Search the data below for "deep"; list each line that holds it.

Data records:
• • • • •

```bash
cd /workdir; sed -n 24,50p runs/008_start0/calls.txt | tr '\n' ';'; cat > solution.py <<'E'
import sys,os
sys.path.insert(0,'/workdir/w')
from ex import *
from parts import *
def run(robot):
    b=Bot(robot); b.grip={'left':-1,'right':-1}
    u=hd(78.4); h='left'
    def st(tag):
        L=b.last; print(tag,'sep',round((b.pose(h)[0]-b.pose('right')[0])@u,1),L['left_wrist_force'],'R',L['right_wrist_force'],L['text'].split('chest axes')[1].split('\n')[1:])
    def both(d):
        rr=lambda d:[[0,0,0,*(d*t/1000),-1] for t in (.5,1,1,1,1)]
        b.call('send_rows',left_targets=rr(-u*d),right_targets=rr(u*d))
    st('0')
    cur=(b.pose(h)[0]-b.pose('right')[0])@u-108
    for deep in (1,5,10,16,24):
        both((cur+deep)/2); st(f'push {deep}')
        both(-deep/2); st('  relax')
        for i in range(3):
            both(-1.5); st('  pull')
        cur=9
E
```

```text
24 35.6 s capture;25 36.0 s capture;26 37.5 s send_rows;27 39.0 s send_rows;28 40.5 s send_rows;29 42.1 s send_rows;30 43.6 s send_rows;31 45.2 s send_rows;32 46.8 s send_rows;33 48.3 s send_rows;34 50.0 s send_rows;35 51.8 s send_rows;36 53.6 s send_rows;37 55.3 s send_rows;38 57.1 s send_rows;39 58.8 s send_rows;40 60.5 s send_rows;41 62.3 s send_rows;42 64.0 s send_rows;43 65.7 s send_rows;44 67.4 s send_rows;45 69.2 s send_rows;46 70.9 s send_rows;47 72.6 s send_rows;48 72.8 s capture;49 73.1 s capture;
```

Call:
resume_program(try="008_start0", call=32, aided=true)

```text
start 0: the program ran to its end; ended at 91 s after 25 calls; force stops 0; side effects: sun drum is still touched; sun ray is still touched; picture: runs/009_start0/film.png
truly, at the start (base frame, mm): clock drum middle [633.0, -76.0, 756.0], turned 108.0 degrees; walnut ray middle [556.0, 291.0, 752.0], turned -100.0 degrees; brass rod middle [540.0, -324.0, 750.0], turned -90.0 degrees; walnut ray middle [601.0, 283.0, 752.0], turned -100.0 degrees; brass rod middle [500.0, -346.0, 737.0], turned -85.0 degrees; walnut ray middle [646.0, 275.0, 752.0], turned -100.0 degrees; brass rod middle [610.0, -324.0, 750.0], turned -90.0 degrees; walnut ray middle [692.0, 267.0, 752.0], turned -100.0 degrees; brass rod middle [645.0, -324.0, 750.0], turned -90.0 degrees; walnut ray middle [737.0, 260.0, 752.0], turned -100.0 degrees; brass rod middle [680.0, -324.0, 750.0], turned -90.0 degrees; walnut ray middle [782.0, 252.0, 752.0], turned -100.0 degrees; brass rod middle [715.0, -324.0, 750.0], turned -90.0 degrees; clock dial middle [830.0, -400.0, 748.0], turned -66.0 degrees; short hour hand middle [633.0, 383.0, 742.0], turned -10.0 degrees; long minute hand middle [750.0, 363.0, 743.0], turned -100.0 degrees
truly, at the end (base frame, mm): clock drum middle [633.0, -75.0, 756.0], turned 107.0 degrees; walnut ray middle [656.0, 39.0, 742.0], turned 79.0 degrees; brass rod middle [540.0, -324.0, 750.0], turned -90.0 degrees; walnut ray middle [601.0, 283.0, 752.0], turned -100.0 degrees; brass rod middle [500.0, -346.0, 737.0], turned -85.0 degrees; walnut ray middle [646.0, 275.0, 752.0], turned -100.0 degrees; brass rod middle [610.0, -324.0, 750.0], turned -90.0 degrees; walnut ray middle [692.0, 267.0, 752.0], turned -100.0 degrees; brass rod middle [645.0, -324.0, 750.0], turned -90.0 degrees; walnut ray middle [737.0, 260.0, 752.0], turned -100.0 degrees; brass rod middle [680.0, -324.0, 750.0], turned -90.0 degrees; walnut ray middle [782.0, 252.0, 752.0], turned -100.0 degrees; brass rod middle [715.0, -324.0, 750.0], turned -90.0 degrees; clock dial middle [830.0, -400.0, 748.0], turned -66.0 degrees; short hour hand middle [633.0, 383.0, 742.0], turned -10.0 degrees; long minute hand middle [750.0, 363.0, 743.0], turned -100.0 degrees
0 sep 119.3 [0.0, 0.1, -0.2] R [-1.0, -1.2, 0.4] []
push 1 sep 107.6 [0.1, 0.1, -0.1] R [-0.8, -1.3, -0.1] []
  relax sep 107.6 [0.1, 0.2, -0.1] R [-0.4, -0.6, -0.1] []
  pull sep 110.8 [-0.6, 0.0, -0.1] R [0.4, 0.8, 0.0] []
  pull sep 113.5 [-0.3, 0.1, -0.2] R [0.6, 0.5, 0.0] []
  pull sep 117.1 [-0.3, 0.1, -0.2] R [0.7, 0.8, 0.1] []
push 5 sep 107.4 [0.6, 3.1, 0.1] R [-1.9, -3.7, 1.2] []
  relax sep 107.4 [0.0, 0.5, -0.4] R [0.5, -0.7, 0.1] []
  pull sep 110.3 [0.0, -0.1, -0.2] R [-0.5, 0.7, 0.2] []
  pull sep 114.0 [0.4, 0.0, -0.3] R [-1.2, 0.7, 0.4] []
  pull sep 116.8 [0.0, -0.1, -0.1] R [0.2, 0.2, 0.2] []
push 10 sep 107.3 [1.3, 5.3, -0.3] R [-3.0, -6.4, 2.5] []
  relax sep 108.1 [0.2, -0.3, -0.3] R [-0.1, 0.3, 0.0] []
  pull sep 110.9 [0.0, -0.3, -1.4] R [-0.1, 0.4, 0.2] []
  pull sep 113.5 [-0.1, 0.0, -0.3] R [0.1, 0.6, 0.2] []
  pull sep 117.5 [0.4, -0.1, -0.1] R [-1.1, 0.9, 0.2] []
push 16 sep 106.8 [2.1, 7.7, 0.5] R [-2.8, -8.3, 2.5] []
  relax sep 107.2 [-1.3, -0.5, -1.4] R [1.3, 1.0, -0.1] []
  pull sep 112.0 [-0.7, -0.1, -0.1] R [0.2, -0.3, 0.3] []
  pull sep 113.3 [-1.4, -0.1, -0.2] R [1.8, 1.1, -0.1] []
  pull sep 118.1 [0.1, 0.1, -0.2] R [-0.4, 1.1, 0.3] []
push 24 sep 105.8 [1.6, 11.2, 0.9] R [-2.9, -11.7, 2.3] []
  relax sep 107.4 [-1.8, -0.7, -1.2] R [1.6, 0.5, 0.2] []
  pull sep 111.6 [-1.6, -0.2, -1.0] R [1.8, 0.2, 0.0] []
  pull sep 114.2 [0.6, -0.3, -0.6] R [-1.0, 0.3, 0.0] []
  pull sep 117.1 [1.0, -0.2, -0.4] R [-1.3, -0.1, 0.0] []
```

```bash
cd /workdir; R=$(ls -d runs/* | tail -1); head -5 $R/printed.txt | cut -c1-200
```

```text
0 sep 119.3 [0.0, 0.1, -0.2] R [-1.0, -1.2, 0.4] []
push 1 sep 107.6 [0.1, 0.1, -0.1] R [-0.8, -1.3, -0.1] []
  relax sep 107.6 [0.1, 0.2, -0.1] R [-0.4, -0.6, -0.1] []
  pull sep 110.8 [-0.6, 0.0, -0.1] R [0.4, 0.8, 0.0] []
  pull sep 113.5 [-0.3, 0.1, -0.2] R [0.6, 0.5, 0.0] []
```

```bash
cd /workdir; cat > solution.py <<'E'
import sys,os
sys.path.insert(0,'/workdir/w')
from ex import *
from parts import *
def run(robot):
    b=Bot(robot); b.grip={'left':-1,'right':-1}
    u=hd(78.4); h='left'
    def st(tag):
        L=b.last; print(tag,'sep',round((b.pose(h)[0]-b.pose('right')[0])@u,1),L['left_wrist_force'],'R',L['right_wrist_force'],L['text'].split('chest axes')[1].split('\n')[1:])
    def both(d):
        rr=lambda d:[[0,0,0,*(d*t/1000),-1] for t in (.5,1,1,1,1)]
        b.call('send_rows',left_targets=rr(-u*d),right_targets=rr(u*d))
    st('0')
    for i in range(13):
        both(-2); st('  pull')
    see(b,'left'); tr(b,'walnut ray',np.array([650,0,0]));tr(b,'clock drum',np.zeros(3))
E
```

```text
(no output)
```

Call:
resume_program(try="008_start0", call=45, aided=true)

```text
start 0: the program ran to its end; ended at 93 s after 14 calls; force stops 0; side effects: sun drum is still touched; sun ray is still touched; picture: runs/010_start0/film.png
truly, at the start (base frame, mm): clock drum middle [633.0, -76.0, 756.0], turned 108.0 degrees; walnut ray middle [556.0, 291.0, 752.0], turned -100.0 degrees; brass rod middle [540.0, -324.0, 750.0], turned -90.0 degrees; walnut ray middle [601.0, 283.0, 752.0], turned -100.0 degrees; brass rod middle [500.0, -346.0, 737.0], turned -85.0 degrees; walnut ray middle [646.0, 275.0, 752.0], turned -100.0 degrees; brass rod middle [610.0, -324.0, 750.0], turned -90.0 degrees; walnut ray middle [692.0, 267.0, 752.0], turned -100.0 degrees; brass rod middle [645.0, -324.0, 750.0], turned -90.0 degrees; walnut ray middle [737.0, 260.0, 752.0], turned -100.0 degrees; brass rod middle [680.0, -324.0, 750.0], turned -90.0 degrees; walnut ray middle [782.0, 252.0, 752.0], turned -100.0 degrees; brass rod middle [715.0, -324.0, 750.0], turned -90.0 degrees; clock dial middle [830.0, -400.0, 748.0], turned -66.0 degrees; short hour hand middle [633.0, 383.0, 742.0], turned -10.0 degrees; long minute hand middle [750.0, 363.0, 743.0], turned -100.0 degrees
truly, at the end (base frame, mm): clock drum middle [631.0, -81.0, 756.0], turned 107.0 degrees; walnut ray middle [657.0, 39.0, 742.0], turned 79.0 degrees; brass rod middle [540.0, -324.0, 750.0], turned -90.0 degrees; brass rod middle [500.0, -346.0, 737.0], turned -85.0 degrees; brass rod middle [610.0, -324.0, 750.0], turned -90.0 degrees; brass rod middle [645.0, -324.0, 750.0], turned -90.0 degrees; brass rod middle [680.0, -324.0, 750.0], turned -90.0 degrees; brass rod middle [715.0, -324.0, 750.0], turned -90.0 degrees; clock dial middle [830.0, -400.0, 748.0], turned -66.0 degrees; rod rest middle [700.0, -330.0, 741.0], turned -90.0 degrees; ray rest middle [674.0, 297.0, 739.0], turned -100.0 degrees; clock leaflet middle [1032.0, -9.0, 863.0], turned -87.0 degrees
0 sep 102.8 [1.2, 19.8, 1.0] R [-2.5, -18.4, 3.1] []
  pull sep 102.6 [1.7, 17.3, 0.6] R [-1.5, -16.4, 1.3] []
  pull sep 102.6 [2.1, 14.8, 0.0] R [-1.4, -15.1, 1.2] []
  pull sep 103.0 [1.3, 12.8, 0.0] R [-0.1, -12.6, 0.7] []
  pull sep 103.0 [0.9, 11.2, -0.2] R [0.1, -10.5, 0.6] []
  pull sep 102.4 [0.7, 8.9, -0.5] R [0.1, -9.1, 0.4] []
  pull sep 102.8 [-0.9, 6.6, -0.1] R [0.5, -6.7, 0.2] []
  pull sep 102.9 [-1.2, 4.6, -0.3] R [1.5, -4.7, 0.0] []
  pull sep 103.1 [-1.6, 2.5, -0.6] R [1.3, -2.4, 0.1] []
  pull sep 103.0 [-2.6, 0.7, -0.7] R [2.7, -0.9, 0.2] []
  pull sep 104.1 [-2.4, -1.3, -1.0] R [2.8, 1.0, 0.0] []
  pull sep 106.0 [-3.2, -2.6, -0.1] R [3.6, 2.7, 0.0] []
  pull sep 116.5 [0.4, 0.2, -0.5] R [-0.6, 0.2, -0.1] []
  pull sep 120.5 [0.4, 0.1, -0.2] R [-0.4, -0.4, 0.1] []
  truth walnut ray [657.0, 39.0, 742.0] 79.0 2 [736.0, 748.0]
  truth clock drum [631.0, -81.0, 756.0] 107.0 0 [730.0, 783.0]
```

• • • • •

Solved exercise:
    for deep in (1,5,10,16,24):
        both((cur+deep)/2); st(f'push {deep}')
        both(-deep/2); st('  relax')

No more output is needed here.